Se perdere il potere non piace, nemmeno condividerlo sembra essere cosa gradita. Nello Zimbabwe, dove le elezioni del marzo 2008 avevano portato a violente contestazioni, si era cercato di applicare il “modello Kenya”: un “accomodamento” tra i contendenti sotto l’egida della comunità internazionale, una sorta di manuale Cencelli in versione equatoriale. Ma a Nairobi 3,8 milioni di persone (secondo i dati ministeriali diffusi il 26 ottobre) sono a rischio morte per fame, pagando il prezzo della spartizione della torta tra il presidente Mwai Kibaki e il premier Raila Odinga. Lo si è visto con i due scandali dell’anno, quello per l’accaparramento della benzina e quello per gli abusi nella distribuzione della farina. Ad Harare, invece, dove minaccia di riemergere l’epidemia di colera, è a rischio la tenuta stessa del governo. L’arresto di Roy Bennet, viceministro e tesoriere del movimento del premier Tsvangirai, avvenuto il 16 ottobre, ha gelato le relazioni tra il premier e il presidente Mugabe. Il processo a Bennet, accusato di possesso di armi, è stato rimandato al 9 novembre. Per quella data, potrebbe anche non esserci più un esecutivo, o essere così fragile da non riuscire a svolgere le normali attività, figuriamoci un’emergenza come quella di una nuova epidemia.

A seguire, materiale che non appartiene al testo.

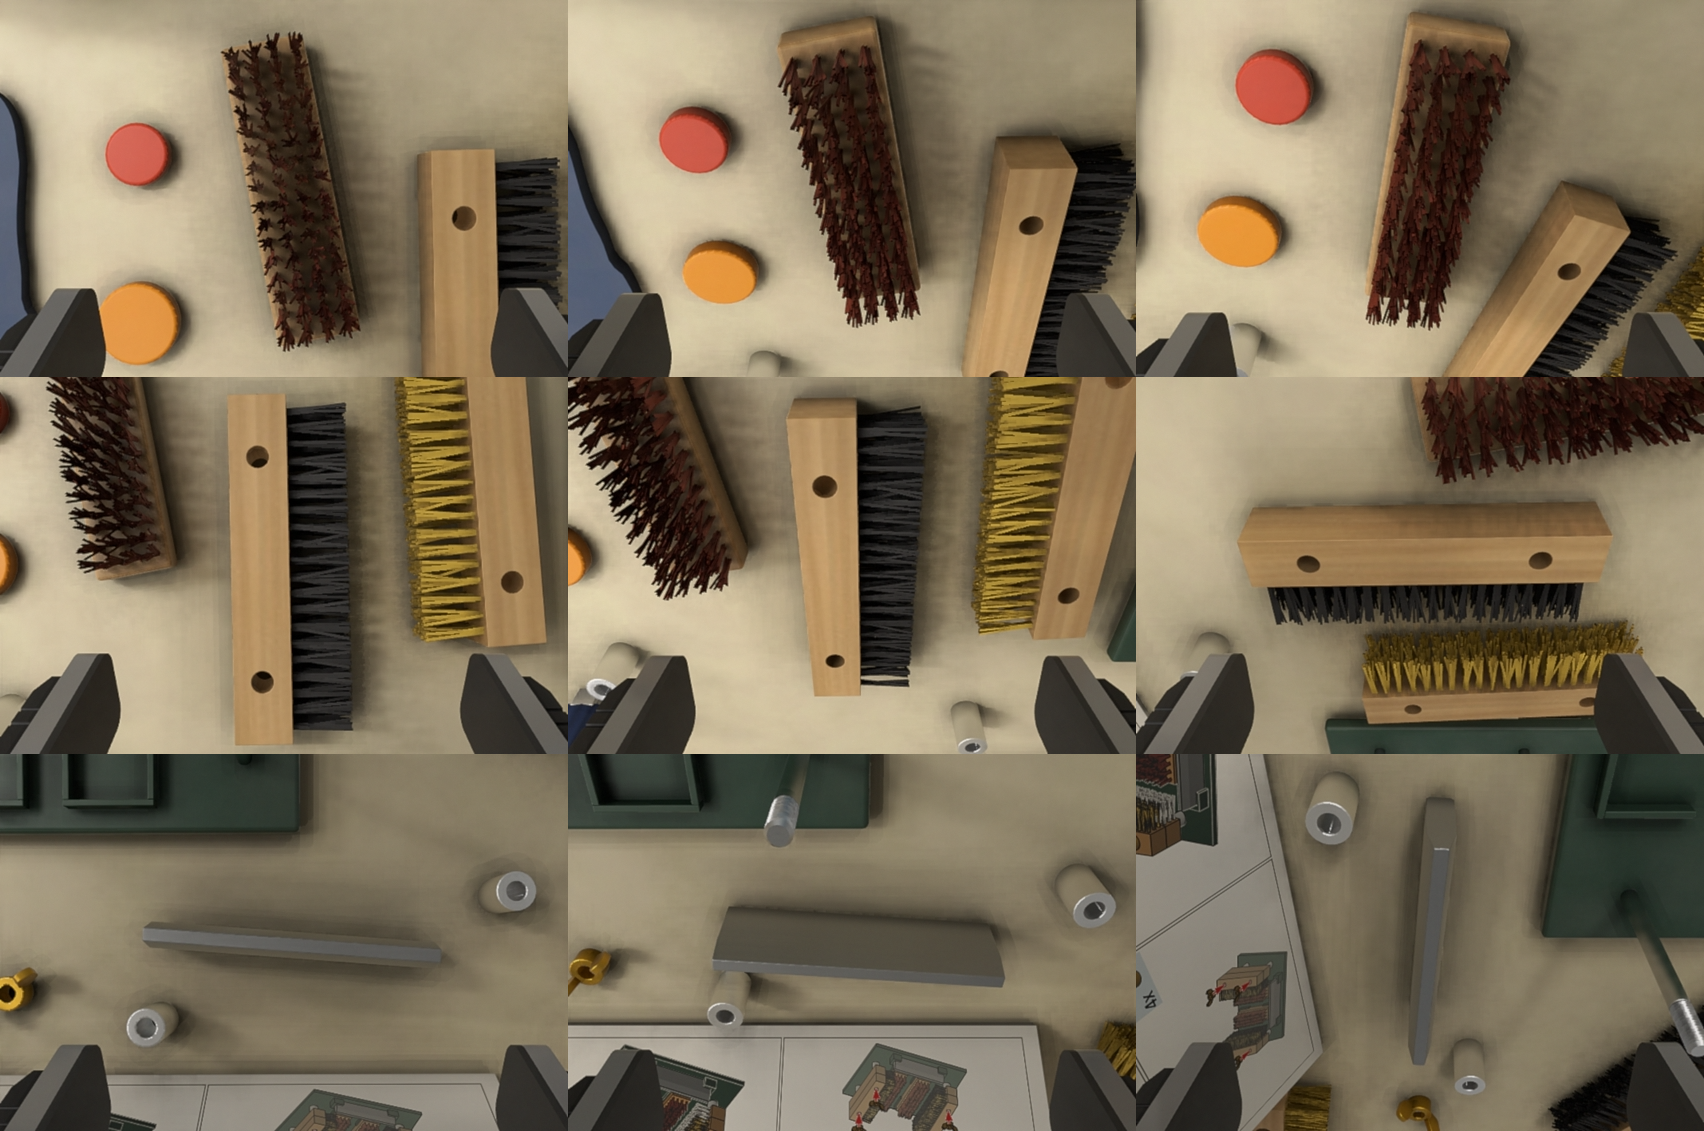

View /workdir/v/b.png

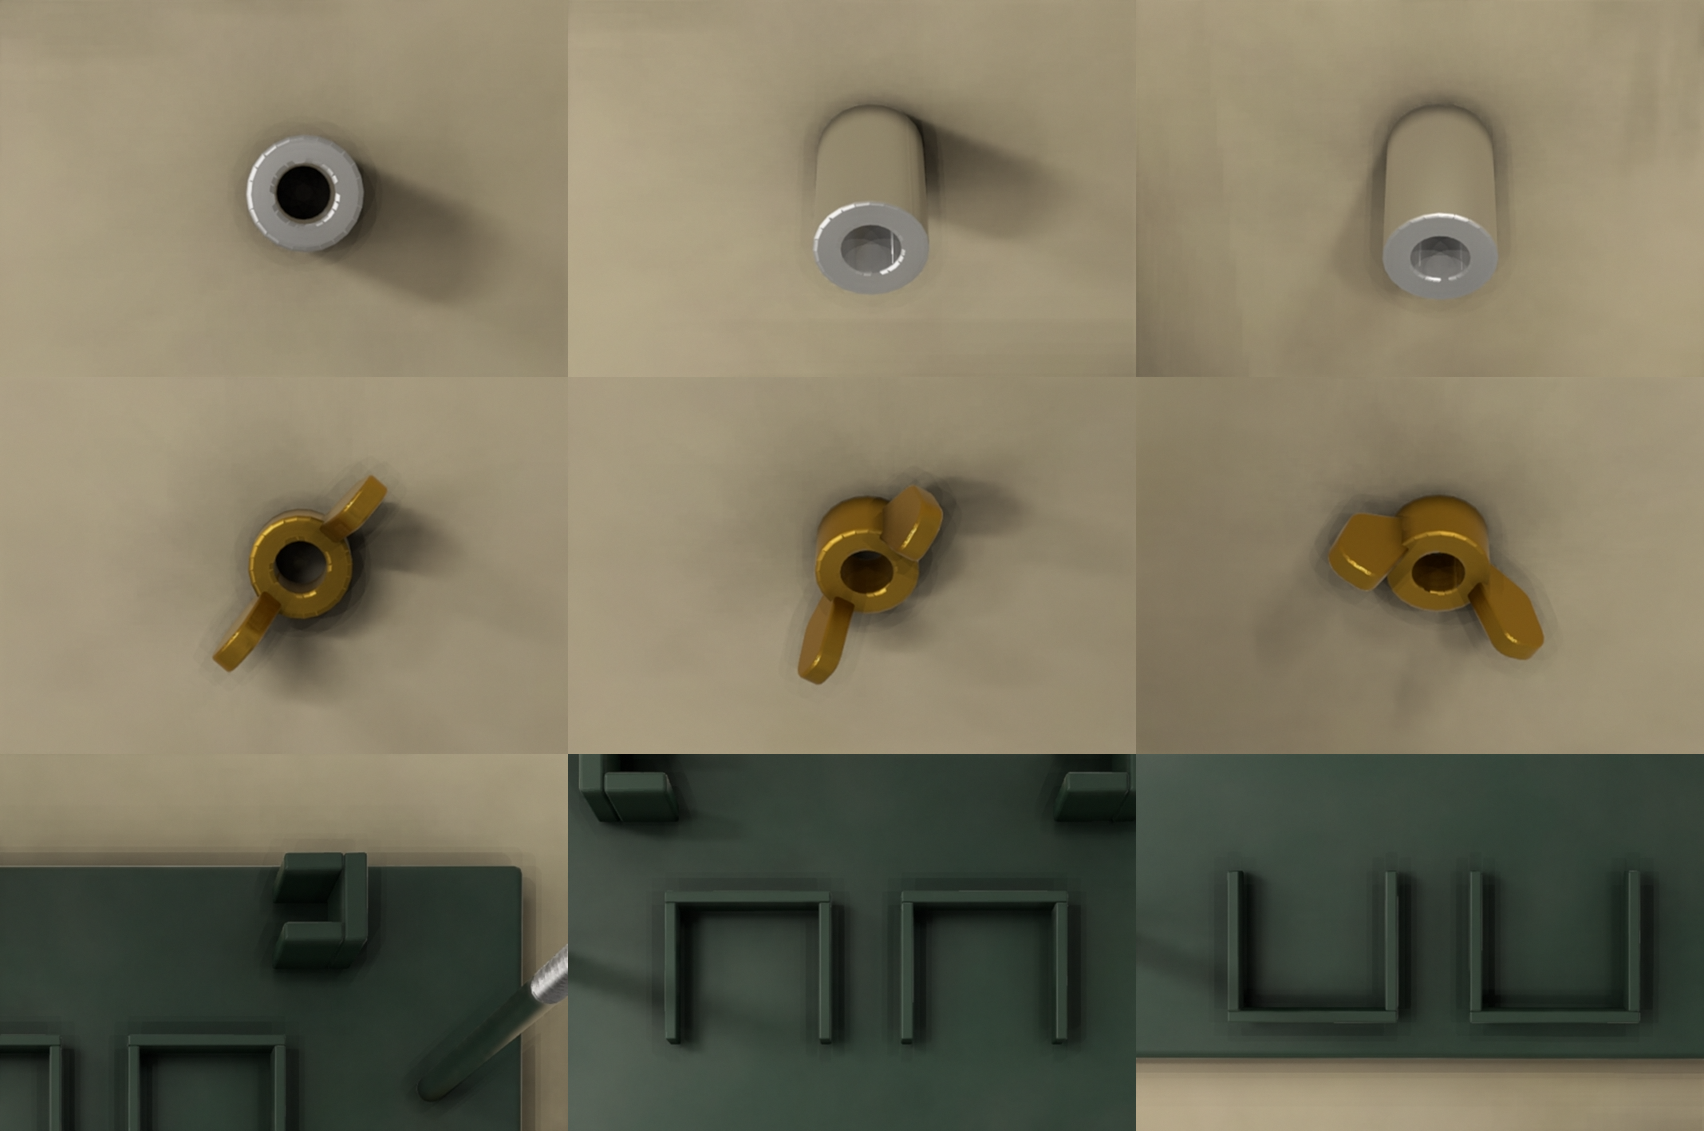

Ora questo modello dovrebbe essere applicato anche al Madagascar, che da quasi un anno non ha un legittimo presidente. Gli accordi di Maputo del 9 agosto non hanno ancora trovato piena applicazione. Tra il deposto Marc Ravalomanana e Andri Rajoelina, autoproclamatosi presidente dell’Alta autorità di transizione, ci sono stati mesi di ripicche e dispetti. C’è voluto, il 10 ottobre, il rifiuto di dimettersi del primo ministro Monja Roindefo, per riaprire i giochi e far sperare in un natale se non pieno di pace almeno pieno di uomini di governo.
Restano fuori da questo elenco i conflitti civili in Mauritania, Costa d’Avorio e Nigeria, i profughi del Ciad e quelli della Repubblica Centroafricana e della Somalia, le vittime della sete in Mali e quelle delle alluvioni in Burkina. I 5 milioni di buone intenzioni di Mo Ibrahim non bastano per tutto.